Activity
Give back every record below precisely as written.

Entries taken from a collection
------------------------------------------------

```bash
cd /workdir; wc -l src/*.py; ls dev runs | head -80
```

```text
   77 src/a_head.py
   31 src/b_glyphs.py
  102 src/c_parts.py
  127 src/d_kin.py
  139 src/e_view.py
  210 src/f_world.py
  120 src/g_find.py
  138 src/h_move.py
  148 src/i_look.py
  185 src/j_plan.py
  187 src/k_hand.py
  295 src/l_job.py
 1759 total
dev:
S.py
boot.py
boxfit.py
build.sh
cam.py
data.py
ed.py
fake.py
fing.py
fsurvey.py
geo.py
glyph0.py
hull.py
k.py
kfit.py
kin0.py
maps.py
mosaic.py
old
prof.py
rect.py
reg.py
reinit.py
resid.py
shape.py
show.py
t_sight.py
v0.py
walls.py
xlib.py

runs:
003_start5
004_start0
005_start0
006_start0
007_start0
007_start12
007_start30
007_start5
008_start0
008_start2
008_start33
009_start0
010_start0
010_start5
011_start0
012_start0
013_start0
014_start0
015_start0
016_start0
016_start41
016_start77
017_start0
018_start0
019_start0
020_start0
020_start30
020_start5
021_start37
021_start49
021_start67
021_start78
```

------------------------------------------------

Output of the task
```bash
cd /workdir; wc -l src/*.py; ls dev runs | head -80
```

```text
   77 src/a_head.py
   31 src/b_glyphs.py
  102 src/c_parts.py
  127 src/d_kin.py
  139 src/e_view.py
  210 src/f_world.py
  120 src/g_find.py
  138 src/h_move.py
  148 src/i_look.py
  185 src/j_plan.py
  187 src/k_hand.py
  295 src/l_job.py
 1759 total
dev:
S.py
boot.py
boxfit.py
build.sh
cam.py
data.py
ed.py
fake.py
fing.py
fsurvey.py
geo.py
glyph0.py
hull.py
k.py
kfit.py
kin0.py
maps.py
mosaic.py
old
prof.py
rect.py
reg.py
reinit.py
resid.py
shape.py
show.py
t_sight.py
v0.py
walls.py
xlib.py

runs:
003_start5
004_start0
005_start0
006_start0
007_start0
007_start12
007_start30
007_start5
008_start0
008_start2
008_start33
009_start0
010_start0
010_start5
011_start0
012_start0
013_start0
014_start0
015_start0
016_start0
016_start41
016_start77
017_start0
018_start0
019_start0
020_start0
020_start30
020_start5
021_start37
021_start49
021_start67
021_start78
```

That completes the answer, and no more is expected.